Transmissão de conhecimento
Fruto de um segundo casamento e com aproximadamente três anos de idade, Damião, ouvindo a mãe mensurar o tamanho da vergonha por não saber ler e escrever, fez um pacto com ela naquele dia: “Eu vou aprender e, quando aprender, vou ensinar à senhora”.
O mais próximo que ela havia chegado da escola foi em uma turma de jovens e adultos em que aprendeu o “ABC”, mas que acabou abandonando por não parar de ter dúvidas e travar sempre que chegava no “e”, letra que traduz como “uma agonia de vida”. Ela ficava “apavorada” por não saber. “Sentia revolta”.
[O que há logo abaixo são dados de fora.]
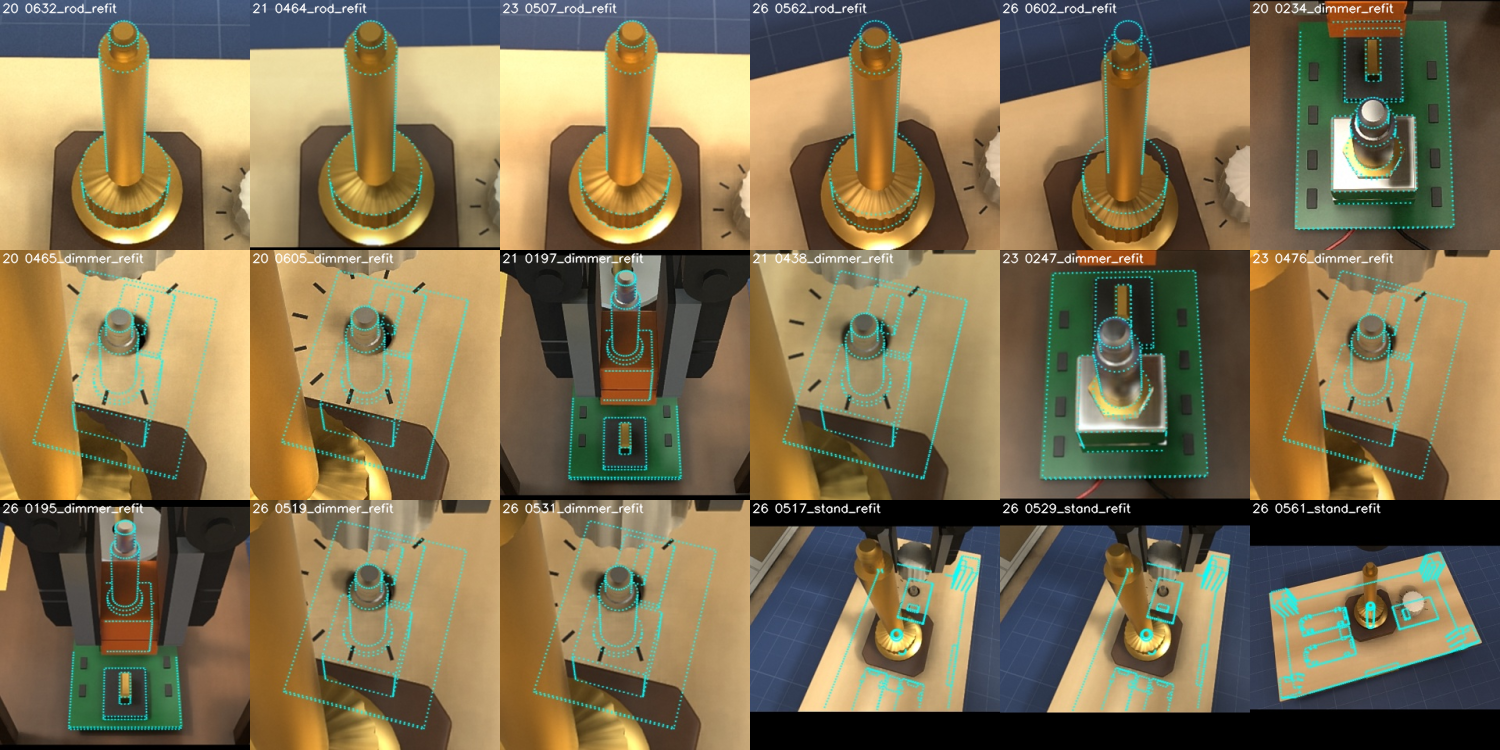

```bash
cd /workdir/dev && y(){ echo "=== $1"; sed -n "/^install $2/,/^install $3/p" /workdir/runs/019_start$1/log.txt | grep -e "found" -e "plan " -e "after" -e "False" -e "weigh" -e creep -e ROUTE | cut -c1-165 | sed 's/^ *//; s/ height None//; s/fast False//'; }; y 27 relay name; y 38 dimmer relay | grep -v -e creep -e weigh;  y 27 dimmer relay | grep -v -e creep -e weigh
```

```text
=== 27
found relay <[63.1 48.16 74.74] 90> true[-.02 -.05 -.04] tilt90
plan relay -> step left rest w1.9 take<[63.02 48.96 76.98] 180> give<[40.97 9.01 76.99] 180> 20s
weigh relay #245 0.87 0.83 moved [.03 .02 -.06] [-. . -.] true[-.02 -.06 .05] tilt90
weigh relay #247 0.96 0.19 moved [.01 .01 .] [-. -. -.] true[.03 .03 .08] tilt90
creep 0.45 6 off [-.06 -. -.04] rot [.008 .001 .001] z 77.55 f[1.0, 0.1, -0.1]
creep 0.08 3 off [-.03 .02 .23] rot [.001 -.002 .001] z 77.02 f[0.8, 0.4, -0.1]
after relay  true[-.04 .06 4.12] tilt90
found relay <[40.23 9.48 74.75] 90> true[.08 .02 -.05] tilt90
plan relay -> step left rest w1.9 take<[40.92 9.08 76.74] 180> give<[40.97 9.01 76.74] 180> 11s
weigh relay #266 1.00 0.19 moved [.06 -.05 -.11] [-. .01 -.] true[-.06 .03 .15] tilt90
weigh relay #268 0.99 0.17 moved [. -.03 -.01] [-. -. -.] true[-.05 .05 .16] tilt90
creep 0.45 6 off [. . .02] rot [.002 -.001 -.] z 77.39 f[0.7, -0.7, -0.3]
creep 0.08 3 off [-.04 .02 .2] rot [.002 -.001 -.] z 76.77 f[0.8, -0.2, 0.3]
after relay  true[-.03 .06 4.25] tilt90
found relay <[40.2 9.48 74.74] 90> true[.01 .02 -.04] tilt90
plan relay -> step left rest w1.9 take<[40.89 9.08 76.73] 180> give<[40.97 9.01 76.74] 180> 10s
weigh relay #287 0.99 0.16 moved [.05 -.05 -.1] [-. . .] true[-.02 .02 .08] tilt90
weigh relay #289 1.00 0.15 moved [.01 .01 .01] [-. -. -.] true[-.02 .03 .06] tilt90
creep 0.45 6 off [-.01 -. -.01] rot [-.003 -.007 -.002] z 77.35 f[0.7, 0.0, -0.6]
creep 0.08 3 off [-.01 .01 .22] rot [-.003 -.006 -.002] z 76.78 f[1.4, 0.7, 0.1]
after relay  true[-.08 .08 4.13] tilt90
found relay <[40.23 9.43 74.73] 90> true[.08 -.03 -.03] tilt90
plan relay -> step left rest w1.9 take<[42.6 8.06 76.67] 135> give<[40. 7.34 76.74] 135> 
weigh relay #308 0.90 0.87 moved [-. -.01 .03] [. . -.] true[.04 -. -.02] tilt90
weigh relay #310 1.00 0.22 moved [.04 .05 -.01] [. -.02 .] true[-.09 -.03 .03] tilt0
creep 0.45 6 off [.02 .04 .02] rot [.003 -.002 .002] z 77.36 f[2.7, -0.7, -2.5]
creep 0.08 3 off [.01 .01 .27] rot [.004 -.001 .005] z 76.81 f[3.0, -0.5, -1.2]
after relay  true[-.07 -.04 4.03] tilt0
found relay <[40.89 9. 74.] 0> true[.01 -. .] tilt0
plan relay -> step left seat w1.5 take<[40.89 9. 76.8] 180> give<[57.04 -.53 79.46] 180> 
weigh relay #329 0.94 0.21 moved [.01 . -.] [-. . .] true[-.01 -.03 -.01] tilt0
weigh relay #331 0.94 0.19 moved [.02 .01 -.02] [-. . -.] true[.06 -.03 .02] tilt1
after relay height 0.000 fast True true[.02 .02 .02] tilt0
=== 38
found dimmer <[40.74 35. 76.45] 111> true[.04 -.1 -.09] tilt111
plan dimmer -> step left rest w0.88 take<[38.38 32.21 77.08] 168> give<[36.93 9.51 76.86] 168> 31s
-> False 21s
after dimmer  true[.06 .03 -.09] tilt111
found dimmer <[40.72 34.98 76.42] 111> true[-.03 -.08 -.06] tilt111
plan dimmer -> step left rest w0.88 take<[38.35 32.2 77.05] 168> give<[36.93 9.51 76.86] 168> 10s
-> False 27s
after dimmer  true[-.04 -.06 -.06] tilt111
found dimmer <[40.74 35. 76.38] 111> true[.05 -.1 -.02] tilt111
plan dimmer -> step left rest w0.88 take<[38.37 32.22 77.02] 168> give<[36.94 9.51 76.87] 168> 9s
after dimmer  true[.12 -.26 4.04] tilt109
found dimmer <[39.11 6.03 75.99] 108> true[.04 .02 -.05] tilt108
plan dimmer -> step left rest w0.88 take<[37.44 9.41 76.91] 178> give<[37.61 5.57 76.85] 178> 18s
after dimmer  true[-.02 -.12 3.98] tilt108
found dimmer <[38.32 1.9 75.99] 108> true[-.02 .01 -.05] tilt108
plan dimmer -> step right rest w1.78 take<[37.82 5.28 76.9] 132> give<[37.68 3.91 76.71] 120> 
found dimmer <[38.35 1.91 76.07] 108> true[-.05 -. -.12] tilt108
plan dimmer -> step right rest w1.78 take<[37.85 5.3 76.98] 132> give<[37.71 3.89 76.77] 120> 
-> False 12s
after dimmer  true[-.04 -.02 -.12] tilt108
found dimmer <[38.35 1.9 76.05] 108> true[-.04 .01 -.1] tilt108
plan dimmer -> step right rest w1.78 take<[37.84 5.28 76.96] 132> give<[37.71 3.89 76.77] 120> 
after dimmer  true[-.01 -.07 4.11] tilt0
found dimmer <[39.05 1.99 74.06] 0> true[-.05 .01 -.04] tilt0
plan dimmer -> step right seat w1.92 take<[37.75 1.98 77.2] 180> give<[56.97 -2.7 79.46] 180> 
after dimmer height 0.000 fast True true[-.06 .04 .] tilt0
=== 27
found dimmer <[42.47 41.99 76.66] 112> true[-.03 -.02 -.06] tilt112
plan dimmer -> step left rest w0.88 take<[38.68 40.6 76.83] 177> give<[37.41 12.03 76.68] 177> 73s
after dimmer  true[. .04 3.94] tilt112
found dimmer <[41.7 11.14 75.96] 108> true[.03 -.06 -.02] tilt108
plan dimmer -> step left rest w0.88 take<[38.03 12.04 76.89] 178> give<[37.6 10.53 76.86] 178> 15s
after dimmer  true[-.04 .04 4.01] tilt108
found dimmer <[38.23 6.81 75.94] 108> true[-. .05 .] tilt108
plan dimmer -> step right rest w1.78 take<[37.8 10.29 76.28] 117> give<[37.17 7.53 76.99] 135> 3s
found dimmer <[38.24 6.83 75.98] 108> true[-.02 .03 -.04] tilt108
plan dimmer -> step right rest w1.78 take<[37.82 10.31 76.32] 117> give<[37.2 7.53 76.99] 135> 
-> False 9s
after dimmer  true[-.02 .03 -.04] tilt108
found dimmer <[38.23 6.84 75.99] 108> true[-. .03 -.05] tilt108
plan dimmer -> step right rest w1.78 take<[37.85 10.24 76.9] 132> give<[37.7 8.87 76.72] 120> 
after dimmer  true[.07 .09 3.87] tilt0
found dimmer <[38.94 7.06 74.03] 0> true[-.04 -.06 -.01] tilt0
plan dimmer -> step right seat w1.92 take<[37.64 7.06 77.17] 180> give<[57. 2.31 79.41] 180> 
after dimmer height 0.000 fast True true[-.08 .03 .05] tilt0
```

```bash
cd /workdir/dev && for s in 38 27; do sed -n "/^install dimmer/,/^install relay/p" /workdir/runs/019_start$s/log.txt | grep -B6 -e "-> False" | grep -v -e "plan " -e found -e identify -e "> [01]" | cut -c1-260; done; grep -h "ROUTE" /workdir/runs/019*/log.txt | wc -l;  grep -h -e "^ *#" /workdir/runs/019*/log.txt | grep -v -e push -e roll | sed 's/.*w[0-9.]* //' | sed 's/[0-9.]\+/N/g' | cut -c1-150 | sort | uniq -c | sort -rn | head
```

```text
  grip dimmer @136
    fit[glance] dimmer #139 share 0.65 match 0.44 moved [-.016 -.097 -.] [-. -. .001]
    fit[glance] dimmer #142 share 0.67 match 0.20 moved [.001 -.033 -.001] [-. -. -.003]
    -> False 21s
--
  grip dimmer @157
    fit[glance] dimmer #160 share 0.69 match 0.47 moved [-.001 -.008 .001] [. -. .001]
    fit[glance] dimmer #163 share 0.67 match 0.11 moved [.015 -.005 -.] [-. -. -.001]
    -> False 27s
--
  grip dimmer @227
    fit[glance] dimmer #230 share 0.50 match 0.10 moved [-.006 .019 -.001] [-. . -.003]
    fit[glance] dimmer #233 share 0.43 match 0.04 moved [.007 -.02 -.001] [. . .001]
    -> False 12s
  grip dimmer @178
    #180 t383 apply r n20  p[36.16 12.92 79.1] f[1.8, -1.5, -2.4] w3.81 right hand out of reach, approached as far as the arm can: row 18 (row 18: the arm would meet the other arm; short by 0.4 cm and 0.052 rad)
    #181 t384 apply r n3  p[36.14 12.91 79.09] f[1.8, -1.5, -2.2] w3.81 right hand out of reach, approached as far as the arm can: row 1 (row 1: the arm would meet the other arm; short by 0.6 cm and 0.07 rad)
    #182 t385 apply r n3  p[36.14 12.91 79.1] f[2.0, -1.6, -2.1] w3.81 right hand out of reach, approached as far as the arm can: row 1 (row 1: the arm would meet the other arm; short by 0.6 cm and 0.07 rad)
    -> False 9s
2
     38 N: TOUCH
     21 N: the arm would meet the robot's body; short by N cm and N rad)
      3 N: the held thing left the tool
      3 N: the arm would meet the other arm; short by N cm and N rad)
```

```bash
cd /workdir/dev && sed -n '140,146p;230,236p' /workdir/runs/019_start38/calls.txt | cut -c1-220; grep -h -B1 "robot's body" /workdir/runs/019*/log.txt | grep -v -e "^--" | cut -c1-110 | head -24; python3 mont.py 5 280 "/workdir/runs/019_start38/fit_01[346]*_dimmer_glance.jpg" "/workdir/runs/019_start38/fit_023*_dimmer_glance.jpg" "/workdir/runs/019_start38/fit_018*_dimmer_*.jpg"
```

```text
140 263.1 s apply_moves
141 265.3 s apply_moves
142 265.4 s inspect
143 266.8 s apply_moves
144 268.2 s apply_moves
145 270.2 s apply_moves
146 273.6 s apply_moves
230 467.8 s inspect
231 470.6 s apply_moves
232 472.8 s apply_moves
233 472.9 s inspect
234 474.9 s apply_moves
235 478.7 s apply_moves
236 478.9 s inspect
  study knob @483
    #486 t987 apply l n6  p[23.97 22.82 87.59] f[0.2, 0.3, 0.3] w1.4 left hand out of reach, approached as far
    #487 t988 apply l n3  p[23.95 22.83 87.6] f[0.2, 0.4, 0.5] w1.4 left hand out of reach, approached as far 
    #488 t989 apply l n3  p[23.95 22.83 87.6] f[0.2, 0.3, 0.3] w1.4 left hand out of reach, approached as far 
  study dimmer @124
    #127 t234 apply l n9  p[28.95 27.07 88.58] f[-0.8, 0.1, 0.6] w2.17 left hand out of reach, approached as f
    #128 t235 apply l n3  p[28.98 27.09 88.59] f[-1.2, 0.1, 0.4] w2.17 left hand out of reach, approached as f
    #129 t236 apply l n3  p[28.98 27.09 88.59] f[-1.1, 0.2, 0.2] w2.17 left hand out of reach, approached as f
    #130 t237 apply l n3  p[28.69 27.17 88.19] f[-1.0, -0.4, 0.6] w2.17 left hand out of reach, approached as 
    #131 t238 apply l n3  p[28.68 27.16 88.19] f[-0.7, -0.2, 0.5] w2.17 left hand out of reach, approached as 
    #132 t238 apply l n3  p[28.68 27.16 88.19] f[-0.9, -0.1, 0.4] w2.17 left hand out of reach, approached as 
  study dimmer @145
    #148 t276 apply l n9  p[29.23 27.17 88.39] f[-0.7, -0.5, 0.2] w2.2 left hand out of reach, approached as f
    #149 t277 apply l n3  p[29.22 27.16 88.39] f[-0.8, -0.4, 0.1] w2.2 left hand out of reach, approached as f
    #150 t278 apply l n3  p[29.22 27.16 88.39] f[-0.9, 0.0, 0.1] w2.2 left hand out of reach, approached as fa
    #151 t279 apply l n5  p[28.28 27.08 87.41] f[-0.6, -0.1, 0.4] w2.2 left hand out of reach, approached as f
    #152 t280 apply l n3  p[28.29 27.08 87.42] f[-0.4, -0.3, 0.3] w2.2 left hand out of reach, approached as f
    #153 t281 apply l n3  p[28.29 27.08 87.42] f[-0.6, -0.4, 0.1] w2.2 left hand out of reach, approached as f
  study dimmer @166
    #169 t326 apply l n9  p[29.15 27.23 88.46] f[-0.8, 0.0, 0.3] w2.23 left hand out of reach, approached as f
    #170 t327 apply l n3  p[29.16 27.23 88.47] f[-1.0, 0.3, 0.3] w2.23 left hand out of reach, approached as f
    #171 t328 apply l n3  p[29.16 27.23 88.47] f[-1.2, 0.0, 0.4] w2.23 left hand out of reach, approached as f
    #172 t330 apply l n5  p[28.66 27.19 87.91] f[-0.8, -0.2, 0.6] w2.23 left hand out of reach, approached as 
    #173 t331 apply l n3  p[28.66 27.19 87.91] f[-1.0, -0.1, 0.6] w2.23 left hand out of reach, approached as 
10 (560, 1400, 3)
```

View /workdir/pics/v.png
Damião desvendou o “e” para a mãe explicando que era o mesmo que um “i”, só que fechado e sem o ponto. O “h” virou uma cadeirinha” e o R o mesmo que um B, só que “aberto”. Ele começou a ensinar as letras do nome dele e as letras do nome dela. Até Sandra aprender a escrever.
“Quando eu aprendi, disse: vou fazer outra identidade que é pra quando chegar nos cantos eu dizer: eu sei fazer meu nome. Pra mim, já era tudo eu saber. Chegar lá, o povo dizer assine aqui e eu dizer: agora eu já sei, não sinto mais vergonha”.
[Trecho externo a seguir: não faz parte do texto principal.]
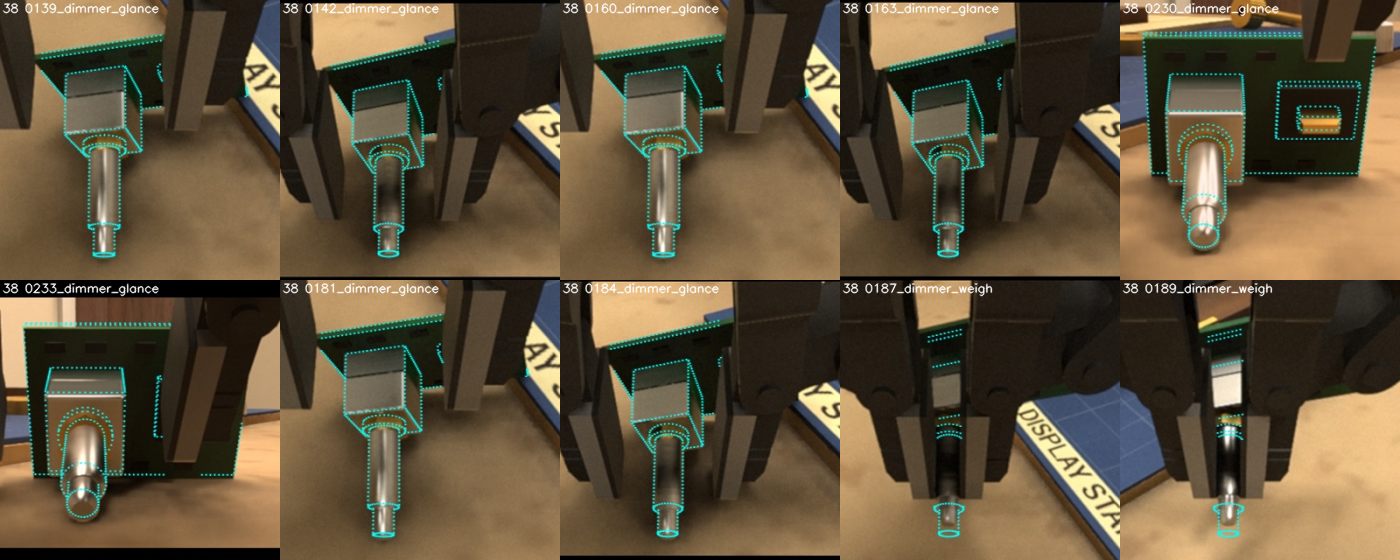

Escrever o próprio nome foi uma conquista. A palavra “mãe” também. Em uma reunião da escola, “morreu de felicidade” ao assinar a primeira vez como responsável da criança. “Tinha que escrever o que eu era dele. Eu escrevi mãe, caprichado, bem grande.”
Damião, devotado à mãe, quer ir além. “Eu quero ver ela aprendendo comigo. Quero que aprenda as palavras que ela sente aqui dentro. Ela gosta de falar amor, paixão. Já sabe um monte de palavras. Ela sabe as mais simples”.
O mundo mágico dos livros
Mãe e filho leram, juntos, 107 livros em 2016, se considerados apenas os contabilizados na escola. A lista, porém, fica maior se incluir outros títulos que Sandra encontrou no lixo. O preferido dela, faz questão de dizer, “é Ninguém nasce genial”. “Escrevi meu nome nele. Porque ninguém nasce gênio. Porque eu achava que não precisava mais saber, achava que era tarde pra saber.”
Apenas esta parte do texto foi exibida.